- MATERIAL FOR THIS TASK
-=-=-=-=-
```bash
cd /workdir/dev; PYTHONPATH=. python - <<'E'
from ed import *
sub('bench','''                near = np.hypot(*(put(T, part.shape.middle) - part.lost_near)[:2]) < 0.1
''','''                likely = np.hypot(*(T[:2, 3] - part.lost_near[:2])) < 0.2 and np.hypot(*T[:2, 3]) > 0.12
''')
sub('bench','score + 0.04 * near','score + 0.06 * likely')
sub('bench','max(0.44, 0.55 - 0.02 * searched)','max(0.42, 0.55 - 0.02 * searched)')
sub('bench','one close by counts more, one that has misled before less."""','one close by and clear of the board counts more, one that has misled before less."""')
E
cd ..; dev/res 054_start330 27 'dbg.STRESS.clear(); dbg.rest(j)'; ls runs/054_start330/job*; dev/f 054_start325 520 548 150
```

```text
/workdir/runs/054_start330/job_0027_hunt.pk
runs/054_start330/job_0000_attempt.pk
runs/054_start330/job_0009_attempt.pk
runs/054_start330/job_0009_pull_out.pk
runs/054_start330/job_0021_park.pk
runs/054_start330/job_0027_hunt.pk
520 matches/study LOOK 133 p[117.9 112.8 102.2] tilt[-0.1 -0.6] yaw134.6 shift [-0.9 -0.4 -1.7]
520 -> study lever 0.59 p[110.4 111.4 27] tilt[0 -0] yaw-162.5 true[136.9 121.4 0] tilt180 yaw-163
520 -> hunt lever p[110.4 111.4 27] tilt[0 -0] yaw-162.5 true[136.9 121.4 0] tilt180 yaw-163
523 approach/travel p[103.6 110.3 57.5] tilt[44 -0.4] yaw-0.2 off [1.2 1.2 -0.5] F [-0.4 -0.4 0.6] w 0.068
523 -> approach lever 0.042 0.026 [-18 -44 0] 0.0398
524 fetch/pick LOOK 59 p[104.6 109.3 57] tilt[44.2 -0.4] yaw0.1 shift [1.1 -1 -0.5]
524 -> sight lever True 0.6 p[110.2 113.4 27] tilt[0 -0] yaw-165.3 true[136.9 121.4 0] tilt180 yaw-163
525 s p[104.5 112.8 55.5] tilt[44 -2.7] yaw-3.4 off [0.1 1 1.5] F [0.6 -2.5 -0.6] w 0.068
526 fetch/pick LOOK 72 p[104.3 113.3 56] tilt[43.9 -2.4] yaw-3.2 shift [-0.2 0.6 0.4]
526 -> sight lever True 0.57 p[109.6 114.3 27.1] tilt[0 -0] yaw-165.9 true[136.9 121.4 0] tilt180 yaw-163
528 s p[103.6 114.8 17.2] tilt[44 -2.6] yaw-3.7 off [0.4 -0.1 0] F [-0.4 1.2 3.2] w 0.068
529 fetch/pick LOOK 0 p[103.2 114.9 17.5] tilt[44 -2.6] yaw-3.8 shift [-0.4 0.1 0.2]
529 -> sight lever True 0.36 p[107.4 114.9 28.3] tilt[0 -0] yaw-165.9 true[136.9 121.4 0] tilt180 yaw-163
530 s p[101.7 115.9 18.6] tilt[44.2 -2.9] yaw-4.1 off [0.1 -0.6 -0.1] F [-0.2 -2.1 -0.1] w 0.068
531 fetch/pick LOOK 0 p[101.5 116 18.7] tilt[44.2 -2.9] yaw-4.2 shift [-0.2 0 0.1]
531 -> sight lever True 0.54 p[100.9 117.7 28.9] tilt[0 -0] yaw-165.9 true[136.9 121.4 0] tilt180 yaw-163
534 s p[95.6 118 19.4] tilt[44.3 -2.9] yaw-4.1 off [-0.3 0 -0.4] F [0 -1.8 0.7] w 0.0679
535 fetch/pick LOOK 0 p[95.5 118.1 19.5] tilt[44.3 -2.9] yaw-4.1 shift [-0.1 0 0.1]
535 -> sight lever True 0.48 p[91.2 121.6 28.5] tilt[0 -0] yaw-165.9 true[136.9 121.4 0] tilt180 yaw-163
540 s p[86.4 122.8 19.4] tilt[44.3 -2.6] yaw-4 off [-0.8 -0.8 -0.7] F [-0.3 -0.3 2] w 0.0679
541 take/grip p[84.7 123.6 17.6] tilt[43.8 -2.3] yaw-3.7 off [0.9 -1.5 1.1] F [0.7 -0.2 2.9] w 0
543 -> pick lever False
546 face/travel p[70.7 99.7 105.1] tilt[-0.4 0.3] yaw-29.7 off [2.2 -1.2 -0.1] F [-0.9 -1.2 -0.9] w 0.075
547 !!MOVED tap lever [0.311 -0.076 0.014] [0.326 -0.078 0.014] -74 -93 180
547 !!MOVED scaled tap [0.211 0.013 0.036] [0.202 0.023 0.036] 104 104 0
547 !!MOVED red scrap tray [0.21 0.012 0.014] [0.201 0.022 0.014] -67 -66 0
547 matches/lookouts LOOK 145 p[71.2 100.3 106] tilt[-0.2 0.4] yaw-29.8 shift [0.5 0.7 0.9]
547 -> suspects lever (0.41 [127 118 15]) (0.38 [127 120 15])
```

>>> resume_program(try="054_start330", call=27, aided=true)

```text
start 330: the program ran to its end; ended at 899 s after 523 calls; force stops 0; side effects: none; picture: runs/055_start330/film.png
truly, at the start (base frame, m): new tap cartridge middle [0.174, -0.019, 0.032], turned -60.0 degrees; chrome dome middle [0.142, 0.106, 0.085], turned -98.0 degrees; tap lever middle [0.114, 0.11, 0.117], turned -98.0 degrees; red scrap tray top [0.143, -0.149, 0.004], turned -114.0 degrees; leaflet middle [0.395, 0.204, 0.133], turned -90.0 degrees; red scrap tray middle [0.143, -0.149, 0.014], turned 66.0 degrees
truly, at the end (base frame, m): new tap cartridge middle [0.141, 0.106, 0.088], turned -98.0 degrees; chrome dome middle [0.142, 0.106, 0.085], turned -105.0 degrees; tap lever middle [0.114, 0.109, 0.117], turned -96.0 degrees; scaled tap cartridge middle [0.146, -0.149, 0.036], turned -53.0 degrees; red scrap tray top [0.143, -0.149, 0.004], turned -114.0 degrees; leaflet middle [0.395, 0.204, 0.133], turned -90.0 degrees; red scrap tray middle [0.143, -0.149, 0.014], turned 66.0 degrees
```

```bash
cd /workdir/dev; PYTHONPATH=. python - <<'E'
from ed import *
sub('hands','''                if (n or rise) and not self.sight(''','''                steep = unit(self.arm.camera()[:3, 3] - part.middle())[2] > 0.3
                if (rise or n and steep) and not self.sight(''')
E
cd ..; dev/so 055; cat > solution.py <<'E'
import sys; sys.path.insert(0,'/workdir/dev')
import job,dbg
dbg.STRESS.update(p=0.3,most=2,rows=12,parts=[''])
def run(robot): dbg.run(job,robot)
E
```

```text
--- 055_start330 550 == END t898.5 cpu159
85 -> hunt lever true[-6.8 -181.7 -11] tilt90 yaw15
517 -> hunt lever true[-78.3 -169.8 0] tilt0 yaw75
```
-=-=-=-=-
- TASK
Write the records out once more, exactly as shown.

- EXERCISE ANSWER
```bash
cd /workdir/dev; PYTHONPATH=. python - <<'E'
from ed import *
sub('bench','''                near = np.hypot(*(put(T, part.shape.middle) - part.lost_near)[:2]) < 0.1
''','''                likely = np.hypot(*(T[:2, 3] - part.lost_near[:2])) < 0.2 and np.hypot(*T[:2, 3]) > 0.12
''')
sub('bench','score + 0.04 * near','score + 0.06 * likely')
sub('bench','max(0.44, 0.55 - 0.02 * searched)','max(0.42, 0.55 - 0.02 * searched)')
sub('bench','one close by counts more, one that has misled before less."""','one close by and clear of the board counts more, one that has misled before less."""')
E
cd ..; dev/res 054_start330 27 'dbg.STRESS.clear(); dbg.rest(j)'; ls runs/054_start330/job*; dev/f 054_start325 520 548 150
```

```text
/workdir/runs/054_start330/job_0027_hunt.pk
runs/054_start330/job_0000_attempt.pk
runs/054_start330/job_0009_attempt.pk
runs/054_start330/job_0009_pull_out.pk
runs/054_start330/job_0021_park.pk
runs/054_start330/job_0027_hunt.pk
520 matches/study LOOK 133 p[117.9 112.8 102.2] tilt[-0.1 -0.6] yaw134.6 shift [-0.9 -0.4 -1.7]
520 -> study lever 0.59 p[110.4 111.4 27] tilt[0 -0] yaw-162.5 true[136.9 121.4 0] tilt180 yaw-163
520 -> hunt lever p[110.4 111.4 27] tilt[0 -0] yaw-162.5 true[136.9 121.4 0] tilt180 yaw-163
523 approach/travel p[103.6 110.3 57.5] tilt[44 -0.4] yaw-0.2 off [1.2 1.2 -0.5] F [-0.4 -0.4 0.6] w 0.068
523 -> approach lever 0.042 0.026 [-18 -44 0] 0.0398
524 fetch/pick LOOK 59 p[104.6 109.3 57] tilt[44.2 -0.4] yaw0.1 shift [1.1 -1 -0.5]
524 -> sight lever True 0.6 p[110.2 113.4 27] tilt[0 -0] yaw-165.3 true[136.9 121.4 0] tilt180 yaw-163
525 s p[104.5 112.8 55.5] tilt[44 -2.7] yaw-3.4 off [0.1 1 1.5] F [0.6 -2.5 -0.6] w 0.068
526 fetch/pick LOOK 72 p[104.3 113.3 56] tilt[43.9 -2.4] yaw-3.2 shift [-0.2 0.6 0.4]
526 -> sight lever True 0.57 p[109.6 114.3 27.1] tilt[0 -0] yaw-165.9 true[136.9 121.4 0] tilt180 yaw-163
528 s p[103.6 114.8 17.2] tilt[44 -2.6] yaw-3.7 off [0.4 -0.1 0] F [-0.4 1.2 3.2] w 0.068
529 fetch/pick LOOK 0 p[103.2 114.9 17.5] tilt[44 -2.6] yaw-3.8 shift [-0.4 0.1 0.2]
529 -> sight lever True 0.36 p[107.4 114.9 28.3] tilt[0 -0] yaw-165.9 true[136.9 121.4 0] tilt180 yaw-163
530 s p[101.7 115.9 18.6] tilt[44.2 -2.9] yaw-4.1 off [0.1 -0.6 -0.1] F [-0.2 -2.1 -0.1] w 0.068
531 fetch/pick LOOK 0 p[101.5 116 18.7] tilt[44.2 -2.9] yaw-4.2 shift [-0.2 0 0.1]
531 -> sight lever True 0.54 p[100.9 117.7 28.9] tilt[0 -0] yaw-165.9 true[136.9 121.4 0] tilt180 yaw-163
534 s p[95.6 118 19.4] tilt[44.3 -2.9] yaw-4.1 off [-0.3 0 -0.4] F [0 -1.8 0.7] w 0.0679
535 fetch/pick LOOK 0 p[95.5 118.1 19.5] tilt[44.3 -2.9] yaw-4.1 shift [-0.1 0 0.1]
535 -> sight lever True 0.48 p[91.2 121.6 28.5] tilt[0 -0] yaw-165.9 true[136.9 121.4 0] tilt180 yaw-163
540 s p[86.4 122.8 19.4] tilt[44.3 -2.6] yaw-4 off [-0.8 -0.8 -0.7] F [-0.3 -0.3 2] w 0.0679
541 take/grip p[84.7 123.6 17.6] tilt[43.8 -2.3] yaw-3.7 off [0.9 -1.5 1.1] F [0.7 -0.2 2.9] w 0
543 -> pick lever False
546 face/travel p[70.7 99.7 105.1] tilt[-0.4 0.3] yaw-29.7 off [2.2 -1.2 -0.1] F [-0.9 -1.2 -0.9] w 0.075
547 !!MOVED tap lever [0.311 -0.076 0.014] [0.326 -0.078 0.014] -74 -93 180
547 !!MOVED scaled tap [0.211 0.013 0.036] [0.202 0.023 0.036] 104 104 0
547 !!MOVED red scrap tray [0.21 0.012 0.014] [0.201 0.022 0.014] -67 -66 0
547 matches/lookouts LOOK 145 p[71.2 100.3 106] tilt[-0.2 0.4] yaw-29.8 shift [0.5 0.7 0.9]
547 -> suspects lever (0.41 [127 118 15]) (0.38 [127 120 15])
```

>>> resume_program(try="054_start330", call=27, aided=true)

```text
start 330: the program ran to its end; ended at 899 s after 523 calls; force stops 0; side effects: none; picture: runs/055_start330/film.png
truly, at the start (base frame, m): new tap cartridge middle [0.174, -0.019, 0.032], turned -60.0 degrees; chrome dome middle [0.142, 0.106, 0.085], turned -98.0 degrees; tap lever middle [0.114, 0.11, 0.117], turned -98.0 degrees; red scrap tray top [0.143, -0.149, 0.004], turned -114.0 degrees; leaflet middle [0.395, 0.204, 0.133], turned -90.0 degrees; red scrap tray middle [0.143, -0.149, 0.014], turned 66.0 degrees
truly, at the end (base frame, m): new tap cartridge middle [0.141, 0.106, 0.088], turned -98.0 degrees; chrome dome middle [0.142, 0.106, 0.085], turned -105.0 degrees; tap lever middle [0.114, 0.109, 0.117], turned -96.0 degrees; scaled tap cartridge middle [0.146, -0.149, 0.036], turned -53.0 degrees; red scrap tray top [0.143, -0.149, 0.004], turned -114.0 degrees; leaflet middle [0.395, 0.204, 0.133], turned -90.0 degrees; red scrap tray middle [0.143, -0.149, 0.014], turned 66.0 degrees
```

```bash
cd /workdir/dev; PYTHONPATH=. python - <<'E'
from ed import *
sub('hands','''                if (n or rise) and not self.sight(''','''                steep = unit(self.arm.camera()[:3, 3] - part.middle())[2] > 0.3
                if (rise or n and steep) and not self.sight(''')
E
cd ..; dev/so 055; cat > solution.py <<'E'
import sys; sys.path.insert(0,'/workdir/dev')
import job,dbg
dbg.STRESS.update(p=0.3,most=2,rows=12,parts=[''])
def run(robot): dbg.run(job,robot)
E
```

```text
--- 055_start330 550 == END t898.5 cpu159
85 -> hunt lever true[-6.8 -181.7 -11] tilt90 yaw15
517 -> hunt lever true[-78.3 -169.8 0] tilt0 yaw75
```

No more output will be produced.